Computational study of energy separation in convergent-divergent vortex tube for different throat diameters, throat locations, inlet pressures, and working gas

This paper aims to improve the energy separation performance of vortex tube with a converging-diverging design of the hot tube. Three-dimensional computational fluid dynamic simulations are conducted to explore energy separation in a straight vortex tube (SVT) and in convergent-divergent vortex tubes (CDVT) with variations in throat diameter, throat position, inlet pressure, and working gas.
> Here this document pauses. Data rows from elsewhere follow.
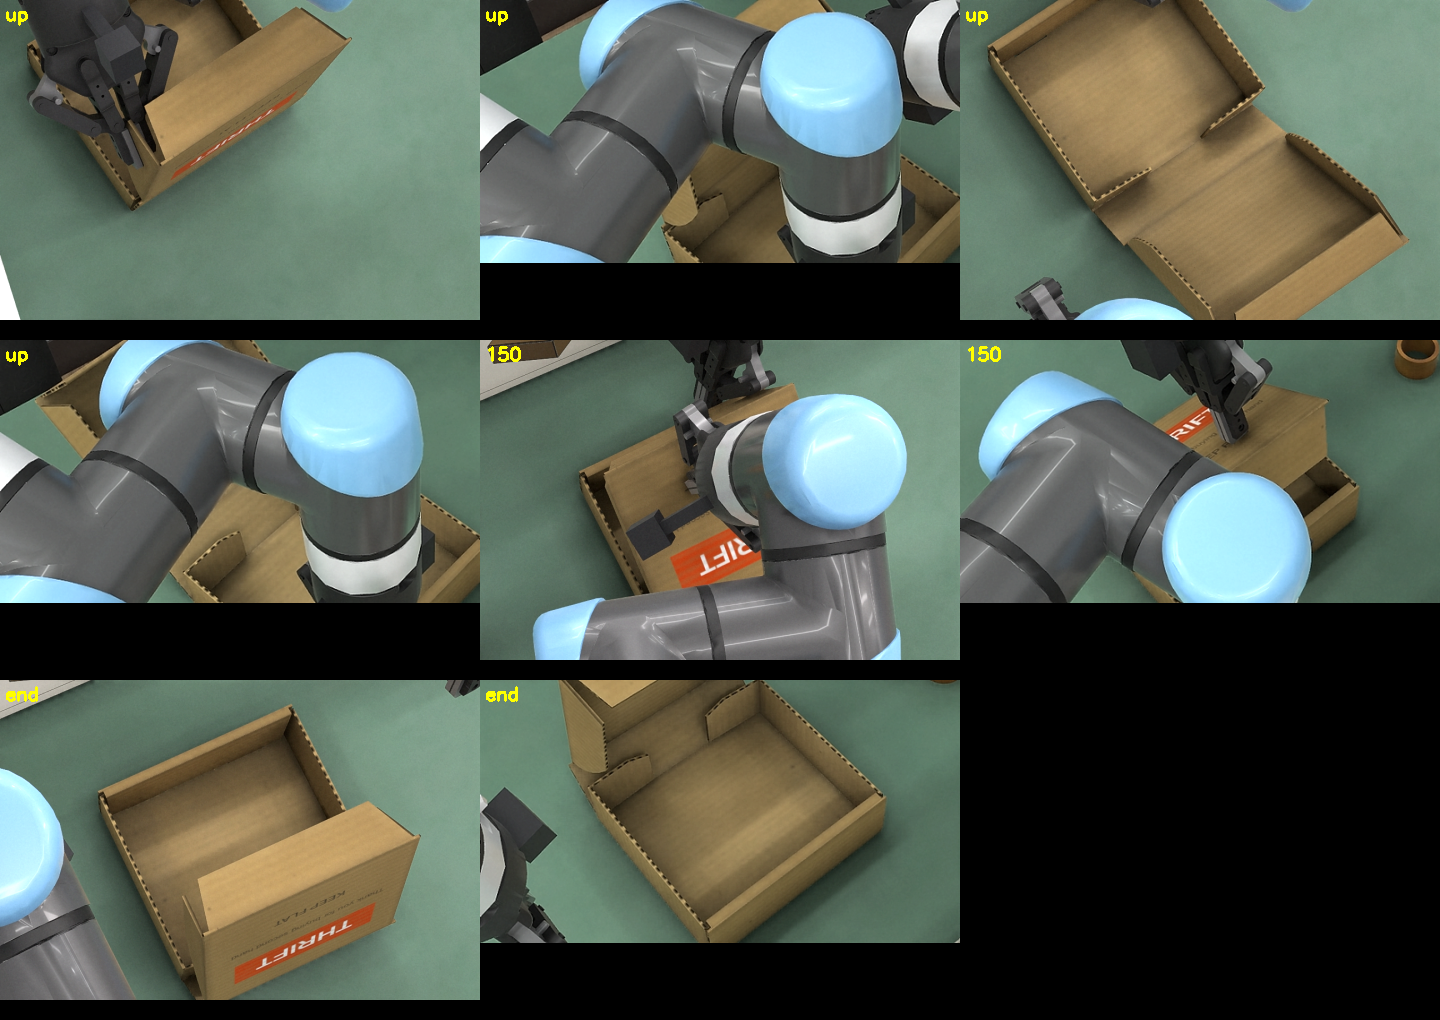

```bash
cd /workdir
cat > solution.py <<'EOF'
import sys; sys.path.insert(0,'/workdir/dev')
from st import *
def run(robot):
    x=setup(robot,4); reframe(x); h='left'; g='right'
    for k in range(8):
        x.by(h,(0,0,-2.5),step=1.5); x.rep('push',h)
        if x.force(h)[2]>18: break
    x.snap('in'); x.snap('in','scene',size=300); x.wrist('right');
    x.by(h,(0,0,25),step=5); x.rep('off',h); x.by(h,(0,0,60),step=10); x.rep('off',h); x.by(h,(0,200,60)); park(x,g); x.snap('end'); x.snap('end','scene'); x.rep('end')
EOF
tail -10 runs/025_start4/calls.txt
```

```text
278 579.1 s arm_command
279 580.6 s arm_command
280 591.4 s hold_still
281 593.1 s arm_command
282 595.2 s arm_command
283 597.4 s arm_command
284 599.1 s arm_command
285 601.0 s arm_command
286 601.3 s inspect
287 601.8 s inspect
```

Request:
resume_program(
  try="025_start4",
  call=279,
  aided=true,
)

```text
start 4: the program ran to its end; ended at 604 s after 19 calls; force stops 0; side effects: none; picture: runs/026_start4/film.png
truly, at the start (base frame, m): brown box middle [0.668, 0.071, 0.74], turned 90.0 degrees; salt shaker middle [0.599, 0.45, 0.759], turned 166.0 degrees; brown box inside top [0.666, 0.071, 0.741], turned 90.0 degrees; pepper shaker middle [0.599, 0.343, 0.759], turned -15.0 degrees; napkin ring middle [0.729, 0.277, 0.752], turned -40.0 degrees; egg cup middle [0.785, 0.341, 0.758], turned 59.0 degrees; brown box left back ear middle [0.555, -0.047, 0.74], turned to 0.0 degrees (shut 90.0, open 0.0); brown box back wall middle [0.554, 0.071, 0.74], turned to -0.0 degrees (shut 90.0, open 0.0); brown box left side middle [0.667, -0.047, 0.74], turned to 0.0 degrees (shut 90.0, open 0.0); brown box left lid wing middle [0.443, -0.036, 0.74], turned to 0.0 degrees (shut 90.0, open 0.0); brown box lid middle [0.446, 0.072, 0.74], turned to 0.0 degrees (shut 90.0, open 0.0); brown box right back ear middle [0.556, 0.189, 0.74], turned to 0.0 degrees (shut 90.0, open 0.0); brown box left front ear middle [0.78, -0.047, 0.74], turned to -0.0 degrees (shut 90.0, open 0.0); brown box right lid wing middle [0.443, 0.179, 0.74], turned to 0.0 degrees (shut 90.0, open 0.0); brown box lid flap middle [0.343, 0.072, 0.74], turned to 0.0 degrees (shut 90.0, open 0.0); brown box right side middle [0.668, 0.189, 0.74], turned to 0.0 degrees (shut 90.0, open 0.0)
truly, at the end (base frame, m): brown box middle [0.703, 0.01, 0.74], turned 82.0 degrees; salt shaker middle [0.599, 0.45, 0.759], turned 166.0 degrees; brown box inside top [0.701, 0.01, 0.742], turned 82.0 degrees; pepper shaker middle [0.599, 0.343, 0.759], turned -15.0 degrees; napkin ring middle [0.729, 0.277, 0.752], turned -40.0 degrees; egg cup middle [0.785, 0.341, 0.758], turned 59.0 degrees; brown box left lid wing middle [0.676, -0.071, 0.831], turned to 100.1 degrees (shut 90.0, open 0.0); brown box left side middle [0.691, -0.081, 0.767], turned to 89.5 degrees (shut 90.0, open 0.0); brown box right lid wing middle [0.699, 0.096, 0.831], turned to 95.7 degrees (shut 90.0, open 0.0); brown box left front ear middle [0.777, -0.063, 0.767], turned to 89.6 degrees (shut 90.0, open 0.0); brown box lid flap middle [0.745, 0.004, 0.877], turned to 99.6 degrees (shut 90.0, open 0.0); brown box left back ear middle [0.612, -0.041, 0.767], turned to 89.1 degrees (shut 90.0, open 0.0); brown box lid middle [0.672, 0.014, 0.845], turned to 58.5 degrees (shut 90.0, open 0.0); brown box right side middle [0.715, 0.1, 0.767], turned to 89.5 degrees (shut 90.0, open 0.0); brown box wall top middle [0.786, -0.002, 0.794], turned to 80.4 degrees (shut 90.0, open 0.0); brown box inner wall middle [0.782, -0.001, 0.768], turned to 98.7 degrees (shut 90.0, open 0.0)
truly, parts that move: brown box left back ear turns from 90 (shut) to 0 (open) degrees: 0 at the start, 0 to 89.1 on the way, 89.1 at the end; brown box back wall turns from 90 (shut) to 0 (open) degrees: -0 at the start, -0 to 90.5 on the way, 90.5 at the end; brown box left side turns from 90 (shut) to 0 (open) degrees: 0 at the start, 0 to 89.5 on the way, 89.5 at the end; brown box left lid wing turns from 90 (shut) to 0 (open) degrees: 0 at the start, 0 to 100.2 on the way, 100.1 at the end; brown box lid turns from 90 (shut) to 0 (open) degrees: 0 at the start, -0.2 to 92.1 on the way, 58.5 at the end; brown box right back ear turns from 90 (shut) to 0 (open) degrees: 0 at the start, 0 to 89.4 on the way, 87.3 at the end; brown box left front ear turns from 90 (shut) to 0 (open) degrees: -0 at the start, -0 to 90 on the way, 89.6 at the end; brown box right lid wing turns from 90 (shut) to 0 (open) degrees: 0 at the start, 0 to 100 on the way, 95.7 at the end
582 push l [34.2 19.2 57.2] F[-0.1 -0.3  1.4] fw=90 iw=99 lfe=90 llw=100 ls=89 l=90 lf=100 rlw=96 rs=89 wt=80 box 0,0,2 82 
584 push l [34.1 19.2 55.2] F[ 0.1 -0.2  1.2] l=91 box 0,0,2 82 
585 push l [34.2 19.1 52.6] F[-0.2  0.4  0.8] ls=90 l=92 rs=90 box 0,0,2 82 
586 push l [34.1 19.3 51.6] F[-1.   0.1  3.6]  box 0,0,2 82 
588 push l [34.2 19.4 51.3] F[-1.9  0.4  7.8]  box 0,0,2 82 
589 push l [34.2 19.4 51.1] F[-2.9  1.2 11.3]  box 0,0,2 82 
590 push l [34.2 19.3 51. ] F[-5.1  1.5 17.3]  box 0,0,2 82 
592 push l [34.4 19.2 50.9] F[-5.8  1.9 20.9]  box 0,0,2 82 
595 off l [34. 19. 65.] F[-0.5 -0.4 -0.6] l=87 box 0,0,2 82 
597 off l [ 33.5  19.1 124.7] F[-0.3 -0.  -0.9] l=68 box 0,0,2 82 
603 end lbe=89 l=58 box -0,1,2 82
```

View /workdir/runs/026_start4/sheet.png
Detail analysis of flow and temperature distributions reveal that flow is accelerated in the converging part of CDVT, which increases the transfer of shear work from the axial region to the peripheral region of CDVT compared to SVT, thereby producing significantly higher cold temperature separation in CDVT compared to SVT. CDVT with non-dimensional throat diameter of 0.40 is observed to produce the maximum value of cold temperature separation, which is up to 9 K (similar to 35 %) higher than the same obtained with SVT. Coefficient of performance of cooling obtained with this CDVT is found to be up to similar to 30 % higher compared to SVT. When CDVT is operated with helium, Delta Tc is found to have mean increment of 20 K (56 %) compared to SVT being operated with air. Overall, CDVT having nondimensional throat diameter of 0.40, throat position in the middle of the hot tube, and operating with helium is recommended for obtaining maximum temperature separation performance in a wide range of cold mass fraction.